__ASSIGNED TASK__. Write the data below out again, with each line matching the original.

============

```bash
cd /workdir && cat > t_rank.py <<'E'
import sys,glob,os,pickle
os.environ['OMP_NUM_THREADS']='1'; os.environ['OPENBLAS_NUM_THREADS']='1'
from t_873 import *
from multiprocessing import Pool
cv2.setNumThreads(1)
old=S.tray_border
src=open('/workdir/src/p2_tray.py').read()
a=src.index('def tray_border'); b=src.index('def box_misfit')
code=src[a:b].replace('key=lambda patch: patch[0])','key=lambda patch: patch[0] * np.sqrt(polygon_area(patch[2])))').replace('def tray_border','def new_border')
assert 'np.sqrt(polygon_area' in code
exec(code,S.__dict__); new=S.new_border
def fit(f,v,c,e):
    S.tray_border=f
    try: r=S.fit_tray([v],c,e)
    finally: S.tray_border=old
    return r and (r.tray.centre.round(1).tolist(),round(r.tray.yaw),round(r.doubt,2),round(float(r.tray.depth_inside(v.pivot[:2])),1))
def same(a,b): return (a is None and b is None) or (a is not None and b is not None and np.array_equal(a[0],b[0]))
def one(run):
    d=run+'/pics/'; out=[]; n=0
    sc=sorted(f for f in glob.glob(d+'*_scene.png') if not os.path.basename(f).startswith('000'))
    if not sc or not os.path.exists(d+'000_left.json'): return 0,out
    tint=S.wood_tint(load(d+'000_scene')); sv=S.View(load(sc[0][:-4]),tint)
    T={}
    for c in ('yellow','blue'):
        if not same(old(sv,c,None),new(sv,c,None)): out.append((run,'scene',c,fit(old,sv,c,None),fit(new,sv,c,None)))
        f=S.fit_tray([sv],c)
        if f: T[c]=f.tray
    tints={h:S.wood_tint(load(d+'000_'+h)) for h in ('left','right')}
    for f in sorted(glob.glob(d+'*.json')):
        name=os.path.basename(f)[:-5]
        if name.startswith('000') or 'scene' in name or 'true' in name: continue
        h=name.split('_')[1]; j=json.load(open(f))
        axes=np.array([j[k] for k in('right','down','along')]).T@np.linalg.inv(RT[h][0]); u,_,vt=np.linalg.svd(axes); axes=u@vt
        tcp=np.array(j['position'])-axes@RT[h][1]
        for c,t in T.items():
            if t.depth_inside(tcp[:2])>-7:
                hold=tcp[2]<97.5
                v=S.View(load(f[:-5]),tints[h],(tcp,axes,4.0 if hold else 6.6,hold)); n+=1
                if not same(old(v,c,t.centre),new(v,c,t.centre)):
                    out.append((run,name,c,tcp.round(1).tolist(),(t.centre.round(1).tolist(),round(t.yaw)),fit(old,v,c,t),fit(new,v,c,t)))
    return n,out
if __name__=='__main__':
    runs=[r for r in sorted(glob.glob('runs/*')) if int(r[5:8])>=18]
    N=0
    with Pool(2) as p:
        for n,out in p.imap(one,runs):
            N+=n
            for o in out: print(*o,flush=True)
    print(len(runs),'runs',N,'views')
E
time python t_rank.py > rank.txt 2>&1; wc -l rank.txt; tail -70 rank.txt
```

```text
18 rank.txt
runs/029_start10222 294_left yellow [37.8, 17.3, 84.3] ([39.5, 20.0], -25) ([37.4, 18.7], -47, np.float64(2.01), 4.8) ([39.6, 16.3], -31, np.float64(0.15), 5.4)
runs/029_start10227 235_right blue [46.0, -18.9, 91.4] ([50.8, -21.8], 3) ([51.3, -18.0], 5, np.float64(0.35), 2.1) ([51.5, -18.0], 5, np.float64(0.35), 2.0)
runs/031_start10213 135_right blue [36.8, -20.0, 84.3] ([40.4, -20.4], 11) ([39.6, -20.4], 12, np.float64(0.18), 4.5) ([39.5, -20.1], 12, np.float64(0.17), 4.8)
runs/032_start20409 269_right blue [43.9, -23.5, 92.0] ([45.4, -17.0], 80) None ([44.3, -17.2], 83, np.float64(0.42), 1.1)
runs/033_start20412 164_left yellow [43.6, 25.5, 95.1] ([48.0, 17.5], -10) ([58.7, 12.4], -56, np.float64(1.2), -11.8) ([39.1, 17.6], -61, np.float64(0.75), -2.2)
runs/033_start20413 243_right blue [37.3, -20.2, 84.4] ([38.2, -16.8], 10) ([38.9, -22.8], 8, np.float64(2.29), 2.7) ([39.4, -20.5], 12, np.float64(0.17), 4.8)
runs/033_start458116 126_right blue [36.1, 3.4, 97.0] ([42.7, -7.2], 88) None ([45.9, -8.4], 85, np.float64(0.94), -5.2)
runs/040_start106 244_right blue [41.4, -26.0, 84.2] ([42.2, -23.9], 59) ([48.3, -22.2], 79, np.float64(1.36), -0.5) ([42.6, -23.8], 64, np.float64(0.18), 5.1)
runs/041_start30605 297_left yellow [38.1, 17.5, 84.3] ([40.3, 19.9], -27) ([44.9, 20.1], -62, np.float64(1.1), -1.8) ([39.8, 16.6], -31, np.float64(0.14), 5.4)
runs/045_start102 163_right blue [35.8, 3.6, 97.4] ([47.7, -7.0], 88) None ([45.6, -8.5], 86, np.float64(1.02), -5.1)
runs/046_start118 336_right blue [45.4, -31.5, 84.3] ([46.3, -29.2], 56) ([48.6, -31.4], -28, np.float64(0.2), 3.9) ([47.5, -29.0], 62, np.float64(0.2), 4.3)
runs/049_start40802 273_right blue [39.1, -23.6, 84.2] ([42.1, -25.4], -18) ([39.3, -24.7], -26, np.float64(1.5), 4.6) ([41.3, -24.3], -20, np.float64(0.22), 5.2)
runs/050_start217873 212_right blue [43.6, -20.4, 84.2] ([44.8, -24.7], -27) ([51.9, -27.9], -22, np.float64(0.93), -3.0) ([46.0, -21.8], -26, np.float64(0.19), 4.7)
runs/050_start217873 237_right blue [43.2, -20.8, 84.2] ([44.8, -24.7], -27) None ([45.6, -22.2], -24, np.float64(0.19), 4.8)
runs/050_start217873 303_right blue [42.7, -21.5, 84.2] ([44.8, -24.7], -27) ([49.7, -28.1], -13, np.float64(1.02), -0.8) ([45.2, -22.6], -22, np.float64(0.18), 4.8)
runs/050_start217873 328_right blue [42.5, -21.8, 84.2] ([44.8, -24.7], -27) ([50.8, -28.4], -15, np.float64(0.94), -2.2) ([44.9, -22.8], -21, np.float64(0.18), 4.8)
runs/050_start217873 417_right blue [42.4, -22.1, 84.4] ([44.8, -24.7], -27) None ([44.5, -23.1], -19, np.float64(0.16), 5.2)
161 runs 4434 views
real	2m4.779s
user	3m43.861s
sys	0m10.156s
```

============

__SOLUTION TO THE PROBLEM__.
```bash
cd /workdir && cat > t_rank.py <<'E'
import sys,glob,os,pickle
os.environ['OMP_NUM_THREADS']='1'; os.environ['OPENBLAS_NUM_THREADS']='1'
from t_873 import *
from multiprocessing import Pool
cv2.setNumThreads(1)
old=S.tray_border
src=open('/workdir/src/p2_tray.py').read()
a=src.index('def tray_border'); b=src.index('def box_misfit')
code=src[a:b].replace('key=lambda patch: patch[0])','key=lambda patch: patch[0] * np.sqrt(polygon_area(patch[2])))').replace('def tray_border','def new_border')
assert 'np.sqrt(polygon_area' in code
exec(code,S.__dict__); new=S.new_border
def fit(f,v,c,e):
    S.tray_border=f
    try: r=S.fit_tray([v],c,e)
    finally: S.tray_border=old
    return r and (r.tray.centre.round(1).tolist(),round(r.tray.yaw),round(r.doubt,2),round(float(r.tray.depth_inside(v.pivot[:2])),1))
def same(a,b): return (a is None and b is None) or (a is not None and b is not None and np.array_equal(a[0],b[0]))
def one(run):
    d=run+'/pics/'; out=[]; n=0
    sc=sorted(f for f in glob.glob(d+'*_scene.png') if not os.path.basename(f).startswith('000'))
    if not sc or not os.path.exists(d+'000_left.json'): return 0,out
    tint=S.wood_tint(load(d+'000_scene')); sv=S.View(load(sc[0][:-4]),tint)
    T={}
    for c in ('yellow','blue'):
        if not same(old(sv,c,None),new(sv,c,None)): out.append((run,'scene',c,fit(old,sv,c,None),fit(new,sv,c,None)))
        f=S.fit_tray([sv],c)
        if f: T[c]=f.tray
    tints={h:S.wood_tint(load(d+'000_'+h)) for h in ('left','right')}
    for f in sorted(glob.glob(d+'*.json')):
        name=os.path.basename(f)[:-5]
        if name.startswith('000') or 'scene' in name or 'true' in name: continue
        h=name.split('_')[1]; j=json.load(open(f))
        axes=np.array([j[k] for k in('right','down','along')]).T@np.linalg.inv(RT[h][0]); u,_,vt=np.linalg.svd(axes); axes=u@vt
        tcp=np.array(j['position'])-axes@RT[h][1]
        for c,t in T.items():
            if t.depth_inside(tcp[:2])>-7:
                hold=tcp[2]<97.5
                v=S.View(load(f[:-5]),tints[h],(tcp,axes,4.0 if hold else 6.6,hold)); n+=1
                if not same(old(v,c,t.centre),new(v,c,t.centre)):
                    out.append((run,name,c,tcp.round(1).tolist(),(t.centre.round(1).tolist(),round(t.yaw)),fit(old,v,c,t),fit(new,v,c,t)))
    return n,out
if __name__=='__main__':
    runs=[r for r in sorted(glob.glob('runs/*')) if int(r[5:8])>=18]
    N=0
    with Pool(2) as p:
        for n,out in p.imap(one,runs):
            N+=n
            for o in out: print(*o,flush=True)
    print(len(runs),'runs',N,'views')
E
time python t_rank.py > rank.txt 2>&1; wc -l rank.txt; tail -70 rank.txt
```

```text
18 rank.txt
runs/029_start10222 294_left yellow [37.8, 17.3, 84.3] ([39.5, 20.0], -25) ([37.4, 18.7], -47, np.float64(2.01), 4.8) ([39.6, 16.3], -31, np.float64(0.15), 5.4)
runs/029_start10227 235_right blue [46.0, -18.9, 91.4] ([50.8, -21.8], 3) ([51.3, -18.0], 5, np.float64(0.35), 2.1) ([51.5, -18.0], 5, np.float64(0.35), 2.0)
runs/031_start10213 135_right blue [36.8, -20.0, 84.3] ([40.4, -20.4], 11) ([39.6, -20.4], 12, np.float64(0.18), 4.5) ([39.5, -20.1], 12, np.float64(0.17), 4.8)
runs/032_start20409 269_right blue [43.9, -23.5, 92.0] ([45.4, -17.0], 80) None ([44.3, -17.2], 83, np.float64(0.42), 1.1)
runs/033_start20412 164_left yellow [43.6, 25.5, 95.1] ([48.0, 17.5], -10) ([58.7, 12.4], -56, np.float64(1.2), -11.8) ([39.1, 17.6], -61, np.float64(0.75), -2.2)
runs/033_start20413 243_right blue [37.3, -20.2, 84.4] ([38.2, -16.8], 10) ([38.9, -22.8], 8, np.float64(2.29), 2.7) ([39.4, -20.5], 12, np.float64(0.17), 4.8)
runs/033_start458116 126_right blue [36.1, 3.4, 97.0] ([42.7, -7.2], 88) None ([45.9, -8.4], 85, np.float64(0.94), -5.2)
runs/040_start106 244_right blue [41.4, -26.0, 84.2] ([42.2, -23.9], 59) ([48.3, -22.2], 79, np.float64(1.36), -0.5) ([42.6, -23.8], 64, np.float64(0.18), 5.1)
runs/041_start30605 297_left yellow [38.1, 17.5, 84.3] ([40.3, 19.9], -27) ([44.9, 20.1], -62, np.float64(1.1), -1.8) ([39.8, 16.6], -31, np.float64(0.14), 5.4)
runs/045_start102 163_right blue [35.8, 3.6, 97.4] ([47.7, -7.0], 88) None ([45.6, -8.5], 86, np.float64(1.02), -5.1)
runs/046_start118 336_right blue [45.4, -31.5, 84.3] ([46.3, -29.2], 56) ([48.6, -31.4], -28, np.float64(0.2), 3.9) ([47.5, -29.0], 62, np.float64(0.2), 4.3)
runs/049_start40802 273_right blue [39.1, -23.6, 84.2] ([42.1, -25.4], -18) ([39.3, -24.7], -26, np.float64(1.5), 4.6) ([41.3, -24.3], -20, np.float64(0.22), 5.2)
runs/050_start217873 212_right blue [43.6, -20.4, 84.2] ([44.8, -24.7], -27) ([51.9, -27.9], -22, np.float64(0.93), -3.0) ([46.0, -21.8], -26, np.float64(0.19), 4.7)
runs/050_start217873 237_right blue [43.2, -20.8, 84.2] ([44.8, -24.7], -27) None ([45.6, -22.2], -24, np.float64(0.19), 4.8)
runs/050_start217873 303_right blue [42.7, -21.5, 84.2] ([44.8, -24.7], -27) ([49.7, -28.1], -13, np.float64(1.02), -0.8) ([45.2, -22.6], -22, np.float64(0.18), 4.8)
runs/050_start217873 328_right blue [42.5, -21.8, 84.2] ([44.8, -24.7], -27) ([50.8, -28.4], -15, np.float64(0.94), -2.2) ([44.9, -22.8], -21, np.float64(0.18), 4.8)
runs/050_start217873 417_right blue [42.4, -22.1, 84.4] ([44.8, -24.7], -27) None ([44.5, -23.1], -19, np.float64(0.16), 5.2)
161 runs 4434 views
real	2m4.779s
user	3m43.861s
sys	0m10.156s
```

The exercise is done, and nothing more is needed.